Fall Pierin Vincenz: Muss Patrik Gisel um seinen Job zittern?
Raiffeisen-Chef Patrik Gisel soll von den Deals von Ex-Chef Pierin Vincenz gewusst haben. Jetzt werden Rücktrittsforderungen lauter.
Das Wichtigste in Kürze
- Neue Berichte zeigen: Patrik Gisel hat schon 2009 von Pierin Vincenz' Doppeldeals gewusst.
- Die Rücktrittforderung wird jetzt immer lauter.
Am Freitag gab sich Raiffeisen-Chef Patrik Gisel kämpferisch: Der Fall Pierin Vincenz habe ihn erschüttert, betonte er. Aber: «Ich werde nicht zurücktreten.» Das Problem: Offenbar wusste Gisel bereits lange von Vincenz' Doppeldeals. Laut der «SonntagsZeitung» gab es erste Alarmsignale bereits 2009.
Damals hat Aduno, an der die Raiffeisen beteiligt ist, Comtrain übernommen. Laut dem Bericht hatten Vincenz und Partner für 1,5 Millionen Franken die Aktienmehrheit an
Comtrain
gekauft. Und damit am Verkauf mitverdient. Darauf erstellte ein Aktienrechtler für die Raiffeisen ein Gutachten.
Fazit: Vincenz hat zwar nicht das Gesetz gebrochen, sei aber auf beiden Seiten des Verhandlungstisches gesessen. Die Raiffeisen bestätigt, dass Gisel vom Gutachten wusste. 2016 gab es zudem eine interne Untersuchung im Fall Vincenz. Die wurde von Gisel eingestellt.
«Nicht mehr tragbar»
Was bedeuten diese Enthüllungen für Gisel?
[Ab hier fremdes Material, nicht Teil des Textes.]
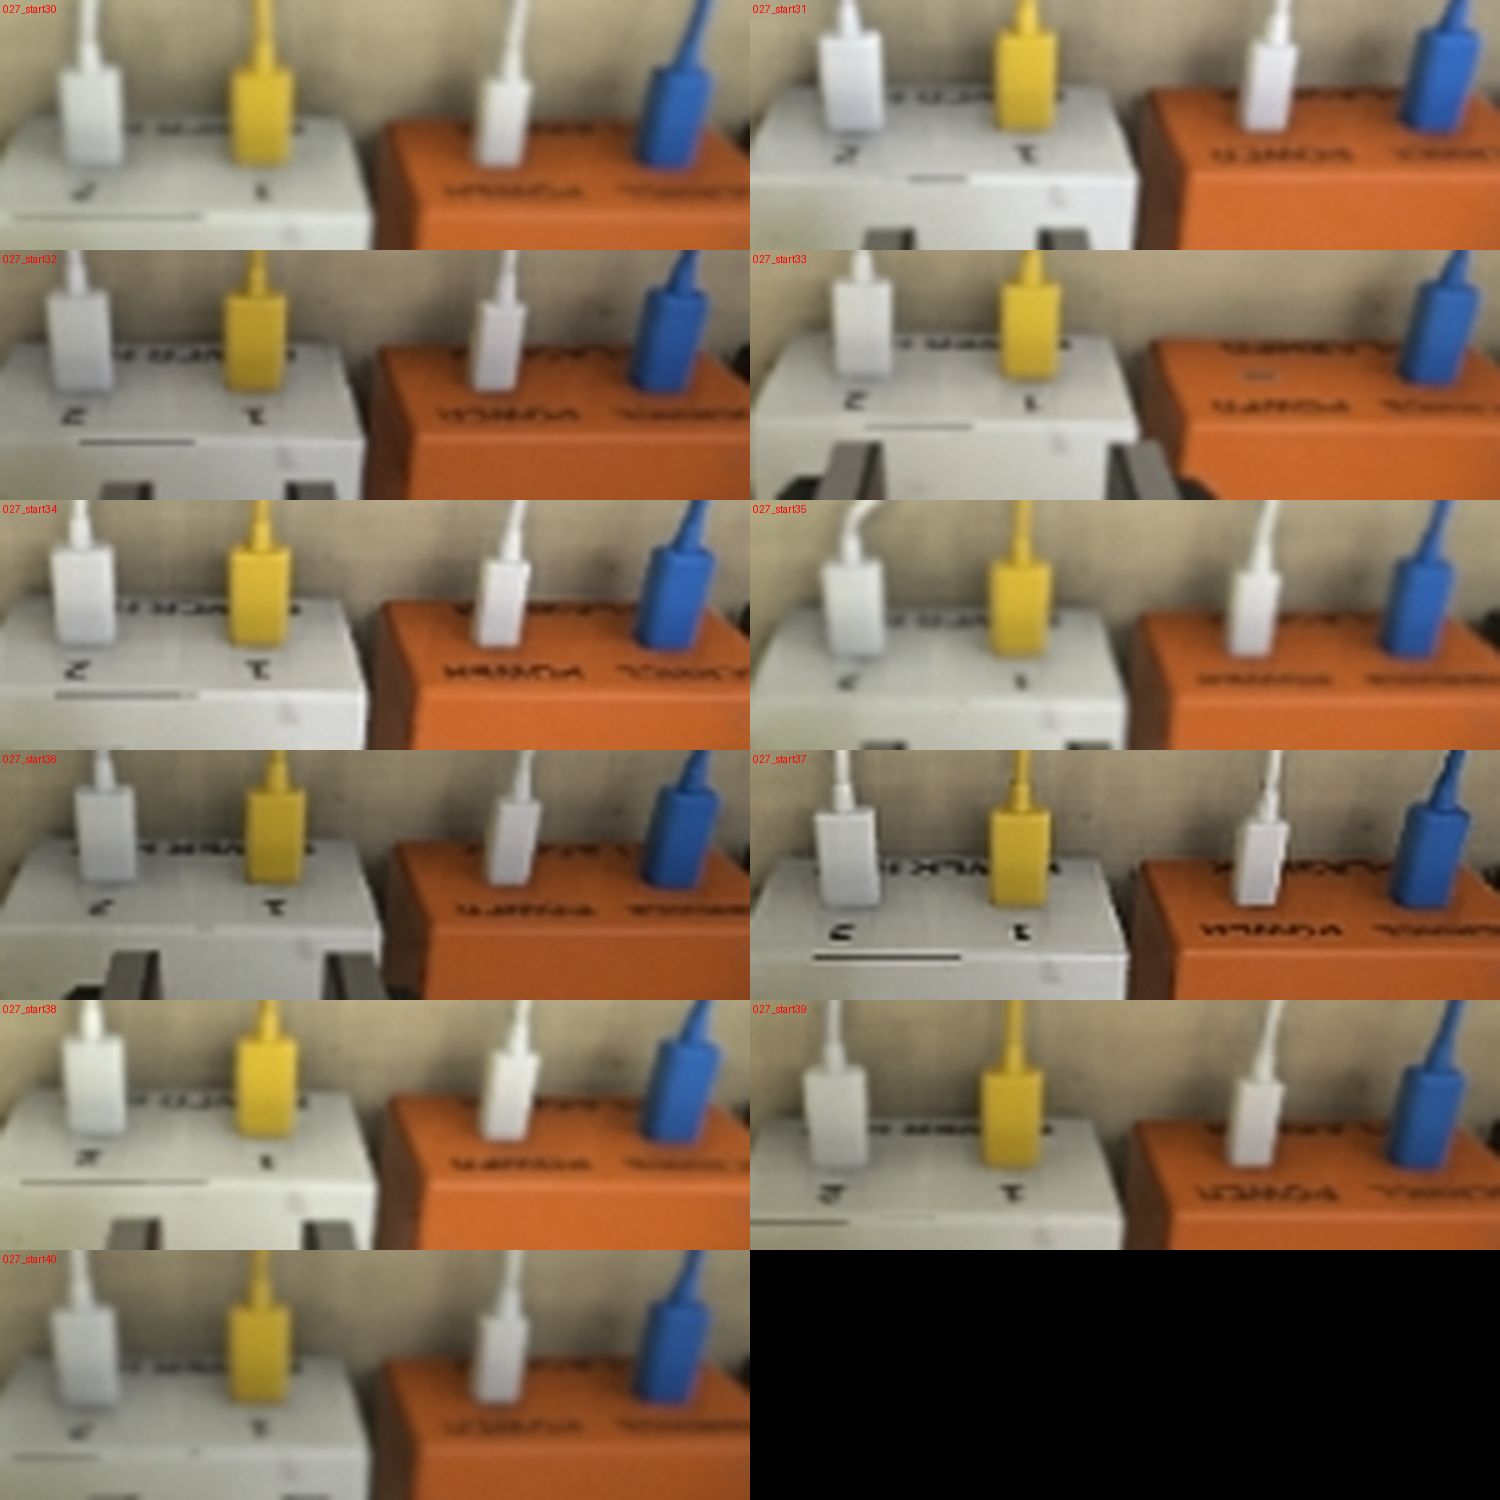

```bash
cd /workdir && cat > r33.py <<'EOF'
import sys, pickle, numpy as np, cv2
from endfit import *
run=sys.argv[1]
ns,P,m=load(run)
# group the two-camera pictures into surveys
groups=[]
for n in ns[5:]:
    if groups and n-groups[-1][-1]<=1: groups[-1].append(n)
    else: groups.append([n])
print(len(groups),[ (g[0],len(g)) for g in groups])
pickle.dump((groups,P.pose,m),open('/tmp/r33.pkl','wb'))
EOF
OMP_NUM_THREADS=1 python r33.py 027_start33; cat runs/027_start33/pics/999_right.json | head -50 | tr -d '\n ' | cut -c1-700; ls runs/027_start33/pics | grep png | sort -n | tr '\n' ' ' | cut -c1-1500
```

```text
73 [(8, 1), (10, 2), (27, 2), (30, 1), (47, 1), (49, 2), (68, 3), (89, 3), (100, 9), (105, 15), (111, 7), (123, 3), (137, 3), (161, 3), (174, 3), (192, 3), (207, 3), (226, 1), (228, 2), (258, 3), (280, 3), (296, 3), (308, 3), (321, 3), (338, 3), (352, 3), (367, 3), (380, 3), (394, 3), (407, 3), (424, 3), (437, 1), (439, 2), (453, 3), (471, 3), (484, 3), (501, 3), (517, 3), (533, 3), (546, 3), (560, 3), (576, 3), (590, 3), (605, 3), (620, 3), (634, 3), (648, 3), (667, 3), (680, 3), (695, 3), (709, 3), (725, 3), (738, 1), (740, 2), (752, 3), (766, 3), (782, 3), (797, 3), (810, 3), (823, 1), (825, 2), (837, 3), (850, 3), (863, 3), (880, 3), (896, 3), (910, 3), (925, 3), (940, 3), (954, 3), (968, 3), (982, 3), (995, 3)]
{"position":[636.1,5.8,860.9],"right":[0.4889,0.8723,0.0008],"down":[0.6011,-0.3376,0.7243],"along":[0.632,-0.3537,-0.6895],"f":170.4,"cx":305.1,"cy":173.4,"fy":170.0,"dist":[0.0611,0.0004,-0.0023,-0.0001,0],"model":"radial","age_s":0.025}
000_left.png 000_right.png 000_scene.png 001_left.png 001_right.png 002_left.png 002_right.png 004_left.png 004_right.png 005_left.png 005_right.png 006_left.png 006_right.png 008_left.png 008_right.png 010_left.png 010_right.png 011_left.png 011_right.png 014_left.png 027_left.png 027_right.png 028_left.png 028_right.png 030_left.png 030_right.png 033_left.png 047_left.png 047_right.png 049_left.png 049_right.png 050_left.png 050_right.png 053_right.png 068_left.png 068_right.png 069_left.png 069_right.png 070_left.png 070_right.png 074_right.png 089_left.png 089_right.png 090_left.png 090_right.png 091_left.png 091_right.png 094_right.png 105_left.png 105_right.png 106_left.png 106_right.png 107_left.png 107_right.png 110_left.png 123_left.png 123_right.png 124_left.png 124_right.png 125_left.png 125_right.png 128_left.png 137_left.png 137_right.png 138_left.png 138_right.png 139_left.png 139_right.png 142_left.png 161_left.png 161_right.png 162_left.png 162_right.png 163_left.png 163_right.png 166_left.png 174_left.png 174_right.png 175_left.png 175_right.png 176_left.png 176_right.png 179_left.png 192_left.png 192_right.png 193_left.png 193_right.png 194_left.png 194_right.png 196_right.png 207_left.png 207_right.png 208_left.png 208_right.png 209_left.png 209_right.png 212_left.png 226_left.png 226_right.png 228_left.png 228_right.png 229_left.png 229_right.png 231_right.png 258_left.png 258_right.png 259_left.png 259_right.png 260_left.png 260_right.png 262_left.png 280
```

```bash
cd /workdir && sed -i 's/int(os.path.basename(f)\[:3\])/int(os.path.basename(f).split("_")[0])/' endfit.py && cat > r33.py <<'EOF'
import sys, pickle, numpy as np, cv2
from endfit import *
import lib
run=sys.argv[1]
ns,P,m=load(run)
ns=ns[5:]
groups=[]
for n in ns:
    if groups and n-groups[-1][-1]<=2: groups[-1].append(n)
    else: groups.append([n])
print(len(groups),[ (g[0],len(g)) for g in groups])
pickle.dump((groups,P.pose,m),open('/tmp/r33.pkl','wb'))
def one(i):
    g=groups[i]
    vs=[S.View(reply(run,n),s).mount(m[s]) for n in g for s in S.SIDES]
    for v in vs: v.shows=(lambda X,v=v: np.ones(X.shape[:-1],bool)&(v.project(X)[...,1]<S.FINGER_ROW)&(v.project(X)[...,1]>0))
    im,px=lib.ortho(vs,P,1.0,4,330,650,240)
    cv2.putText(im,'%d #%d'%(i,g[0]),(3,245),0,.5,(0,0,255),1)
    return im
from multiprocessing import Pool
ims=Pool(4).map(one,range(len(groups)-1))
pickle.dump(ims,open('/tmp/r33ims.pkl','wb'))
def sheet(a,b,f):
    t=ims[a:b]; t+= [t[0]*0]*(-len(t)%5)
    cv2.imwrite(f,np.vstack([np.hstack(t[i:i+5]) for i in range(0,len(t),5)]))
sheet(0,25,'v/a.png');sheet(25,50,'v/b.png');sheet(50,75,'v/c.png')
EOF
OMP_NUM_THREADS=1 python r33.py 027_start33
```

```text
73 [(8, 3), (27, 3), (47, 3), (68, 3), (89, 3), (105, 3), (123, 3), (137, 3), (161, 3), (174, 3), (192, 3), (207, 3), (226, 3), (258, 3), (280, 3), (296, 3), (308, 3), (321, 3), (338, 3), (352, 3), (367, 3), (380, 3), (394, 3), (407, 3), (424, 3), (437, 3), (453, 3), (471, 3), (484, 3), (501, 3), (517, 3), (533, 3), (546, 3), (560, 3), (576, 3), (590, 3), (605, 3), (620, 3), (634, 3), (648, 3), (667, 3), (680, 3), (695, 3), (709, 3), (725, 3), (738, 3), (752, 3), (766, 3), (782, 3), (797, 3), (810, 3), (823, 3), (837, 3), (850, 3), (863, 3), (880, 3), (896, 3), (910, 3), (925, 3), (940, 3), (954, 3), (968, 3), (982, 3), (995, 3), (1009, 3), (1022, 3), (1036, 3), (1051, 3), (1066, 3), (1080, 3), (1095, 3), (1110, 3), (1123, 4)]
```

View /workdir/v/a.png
Für den Finanzblog «Inside Paradeplatz» ist klar: Der Raiffeisen-Chef ist nicht mehr tragbar. Denn: «Für den Job des operativen Leiters der drittgrössten Bank der Schweiz, die obendrauf noch systemrelevant ist, geht das nicht.»
Bereits vor den Enthüllungen gestern Sonntag sagte Bankenprofessor Hans Geiger dem «Blick»: «Gisel wird nicht kündigen, aber vielleicht kündet der Verwaltungsrat ihm.» Geiger sieht bei Gsel zwar keinen Strafrechtsfall: «Aber Gisel war einfach zu lange mit Vincenz verbandelt.»
Zurückhaltender ist Peter V. Kunz, Professor für Wirtschaftsrecht an der Uni Bern. «
Es ist noch
zu wenig klar, was genau Gisel gewusst hat – oder eben nicht. Insofern denke ich,
dass ihm derzeit noch kein Fehlverhalten vorgeworfen werden kann», sagt er zu «20 Minuten».
Kritik richtet sich vor allem an dem Verwaltungsrat der Raiffeisen: Gegenüber der «NZZ am Sonntag» sprach er von einem «Gremium wohlmeinender Amateure.»
Noch ermittelt der Staatsanwaltschaft. Für Vincenz gilt nach wie vor die Unschuldsvermutung.